From a standing position, squeeze your shoulder blades together behind you, lift your chin slightly. Keep your spine straight. Begin lifting your opposing leg in an outstretched and straight position. Begin tipping forward until you reach your end range of motion or you become horizontal with the ground.

Hold for 5-10 seconds. Repeat 10 times each side.

Modifications:

Modifications to make this exercise easier: bend your stance leg’s knee slightly and using a chair back for support. 

Modifications to make this exercise harder: add a dumbbell to the opposing side.

Exercise 5: Single Leg Y Reach

How to do this move?

Standing on one leg, reach with your opposite leg as far as you can in three different directions: forward, backwards to the left, and backwards to the right. 

10 times each leg, each direction. 

Modifications:

Modifications to make this exercise easier: shortening your reach. 

Modifications to make this exercise harder: reach in the opposite direction with dumbbells.

Exercise 6: Single Leg Squat 

How to do this move?

Method 1: Opposing leg reaches in front of your body, squat as low as you can without your knee collapsing inwards or progressing past your toes.
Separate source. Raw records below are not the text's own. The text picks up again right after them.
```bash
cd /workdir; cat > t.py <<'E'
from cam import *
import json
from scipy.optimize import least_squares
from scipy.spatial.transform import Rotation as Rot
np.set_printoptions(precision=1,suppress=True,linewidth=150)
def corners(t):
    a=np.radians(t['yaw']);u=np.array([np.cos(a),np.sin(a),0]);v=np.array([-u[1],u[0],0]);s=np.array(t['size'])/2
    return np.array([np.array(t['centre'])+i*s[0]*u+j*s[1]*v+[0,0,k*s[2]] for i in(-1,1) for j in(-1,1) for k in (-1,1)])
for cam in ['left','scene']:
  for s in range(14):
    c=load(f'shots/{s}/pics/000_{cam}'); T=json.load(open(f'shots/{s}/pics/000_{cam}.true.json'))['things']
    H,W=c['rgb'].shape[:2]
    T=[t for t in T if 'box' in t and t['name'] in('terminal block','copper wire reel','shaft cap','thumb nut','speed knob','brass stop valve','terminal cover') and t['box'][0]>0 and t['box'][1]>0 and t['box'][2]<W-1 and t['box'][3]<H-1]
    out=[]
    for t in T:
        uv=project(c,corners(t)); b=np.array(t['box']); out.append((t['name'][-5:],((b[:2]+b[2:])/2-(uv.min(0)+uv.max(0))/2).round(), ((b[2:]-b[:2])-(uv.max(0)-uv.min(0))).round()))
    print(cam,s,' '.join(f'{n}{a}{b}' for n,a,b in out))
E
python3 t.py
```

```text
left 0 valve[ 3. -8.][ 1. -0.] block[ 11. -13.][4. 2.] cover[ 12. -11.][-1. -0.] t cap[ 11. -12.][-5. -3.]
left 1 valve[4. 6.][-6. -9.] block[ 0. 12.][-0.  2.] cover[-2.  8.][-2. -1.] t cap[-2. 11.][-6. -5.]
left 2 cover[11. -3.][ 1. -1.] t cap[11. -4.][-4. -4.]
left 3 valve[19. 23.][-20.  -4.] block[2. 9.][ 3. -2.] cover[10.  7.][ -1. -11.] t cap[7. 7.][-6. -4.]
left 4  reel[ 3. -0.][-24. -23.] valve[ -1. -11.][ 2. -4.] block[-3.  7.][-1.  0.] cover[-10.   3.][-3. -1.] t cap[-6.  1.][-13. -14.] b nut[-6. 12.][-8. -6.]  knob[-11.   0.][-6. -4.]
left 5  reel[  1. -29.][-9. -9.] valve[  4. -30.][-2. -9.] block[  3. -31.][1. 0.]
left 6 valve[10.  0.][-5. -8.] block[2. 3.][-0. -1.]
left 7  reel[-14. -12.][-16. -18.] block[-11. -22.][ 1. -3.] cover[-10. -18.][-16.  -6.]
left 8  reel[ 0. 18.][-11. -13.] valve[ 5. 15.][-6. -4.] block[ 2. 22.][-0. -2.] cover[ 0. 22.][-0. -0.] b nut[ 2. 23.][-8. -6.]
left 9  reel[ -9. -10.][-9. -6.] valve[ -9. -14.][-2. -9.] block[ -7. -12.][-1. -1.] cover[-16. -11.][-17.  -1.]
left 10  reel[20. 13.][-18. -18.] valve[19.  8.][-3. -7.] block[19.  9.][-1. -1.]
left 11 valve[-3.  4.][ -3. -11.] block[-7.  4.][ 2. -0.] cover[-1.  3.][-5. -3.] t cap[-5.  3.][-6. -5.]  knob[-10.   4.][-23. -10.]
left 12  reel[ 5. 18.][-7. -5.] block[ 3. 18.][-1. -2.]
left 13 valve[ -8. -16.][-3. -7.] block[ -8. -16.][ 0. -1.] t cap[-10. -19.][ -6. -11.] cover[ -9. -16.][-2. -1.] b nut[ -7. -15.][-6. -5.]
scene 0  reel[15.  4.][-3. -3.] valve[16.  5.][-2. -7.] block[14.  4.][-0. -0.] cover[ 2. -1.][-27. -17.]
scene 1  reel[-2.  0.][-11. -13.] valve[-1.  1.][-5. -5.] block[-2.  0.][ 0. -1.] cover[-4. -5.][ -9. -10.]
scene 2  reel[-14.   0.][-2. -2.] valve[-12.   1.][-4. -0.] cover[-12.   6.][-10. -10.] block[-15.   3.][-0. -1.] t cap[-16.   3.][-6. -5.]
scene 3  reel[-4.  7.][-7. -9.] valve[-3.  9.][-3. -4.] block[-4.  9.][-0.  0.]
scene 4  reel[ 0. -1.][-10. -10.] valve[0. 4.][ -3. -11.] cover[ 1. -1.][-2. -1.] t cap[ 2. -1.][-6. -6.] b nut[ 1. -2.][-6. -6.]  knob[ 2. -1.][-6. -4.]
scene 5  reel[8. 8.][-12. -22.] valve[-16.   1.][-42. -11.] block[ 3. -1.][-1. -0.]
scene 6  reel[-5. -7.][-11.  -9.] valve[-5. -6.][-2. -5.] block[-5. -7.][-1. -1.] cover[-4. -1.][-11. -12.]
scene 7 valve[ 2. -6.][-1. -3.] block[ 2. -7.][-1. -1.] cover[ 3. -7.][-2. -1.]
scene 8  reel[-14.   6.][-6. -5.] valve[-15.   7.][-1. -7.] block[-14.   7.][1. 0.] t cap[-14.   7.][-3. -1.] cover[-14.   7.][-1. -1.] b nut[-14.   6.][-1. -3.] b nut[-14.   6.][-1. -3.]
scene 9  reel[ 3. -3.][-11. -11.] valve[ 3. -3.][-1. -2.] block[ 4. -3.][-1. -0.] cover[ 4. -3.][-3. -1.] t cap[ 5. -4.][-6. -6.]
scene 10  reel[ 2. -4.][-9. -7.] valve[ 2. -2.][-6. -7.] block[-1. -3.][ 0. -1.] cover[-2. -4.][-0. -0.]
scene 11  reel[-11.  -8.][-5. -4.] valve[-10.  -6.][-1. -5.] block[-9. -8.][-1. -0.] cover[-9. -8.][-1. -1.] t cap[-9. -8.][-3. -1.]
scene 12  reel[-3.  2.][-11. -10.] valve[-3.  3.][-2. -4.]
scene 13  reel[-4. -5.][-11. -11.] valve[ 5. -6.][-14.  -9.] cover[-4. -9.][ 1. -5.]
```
Keep your chest up and your foot flat.

Method 2: Opposing leg reaches behind your body, squat as low as you can without your knee collapsing inwards or progressing past your toes. Keep your chest up and your foot flat.

3 sets of 6 repetitions

Modifications:

Modifications to make this exercise easier: turn into a split squat. Place your back leg on a chair or bench. Perform the squat with 90% of your body weight on your stance leg.

Modifications to make this exercise harder: perform on an unstable surface like a pillow or Bosu ball.

Exercise 7: Ice Skaters

How to do this move?

Starting Position: Begin in a partial squat with the weight focused through your heel, quads, glutes and abs doing most of the work.  Knee stays behind and in line with your big toe.  Movement: Leap to your side, landing on your outside leg, inside leg reaches behind and across your body. Focus on decelerating and loading in a partial lunge position.Repeat to the opposite side.

2 sets of 16 repetitions

Modifications:

Modifications to make this exercise easier: take a large step side to side instead of jumping and keep your body more upright. 

Modifications to make this exercise harder: add a resistance band around your ankles.

 

One of the most important aspects of balance training is to stay mindful of it throughout the day. Think about where you lean when you’re standing, if you favor one leg over the other while squatting, or if your knee collapses inwards as you climb stairs. Try to control your alignment and engage your core even for simple tasks and you’ll begin to see your stability, and even strength, improve. If you have any difficulties with these exercises, pain, or noticeable issues with your balance, Therapydia’s physical therapists are ready and excited to help you improve your wellness.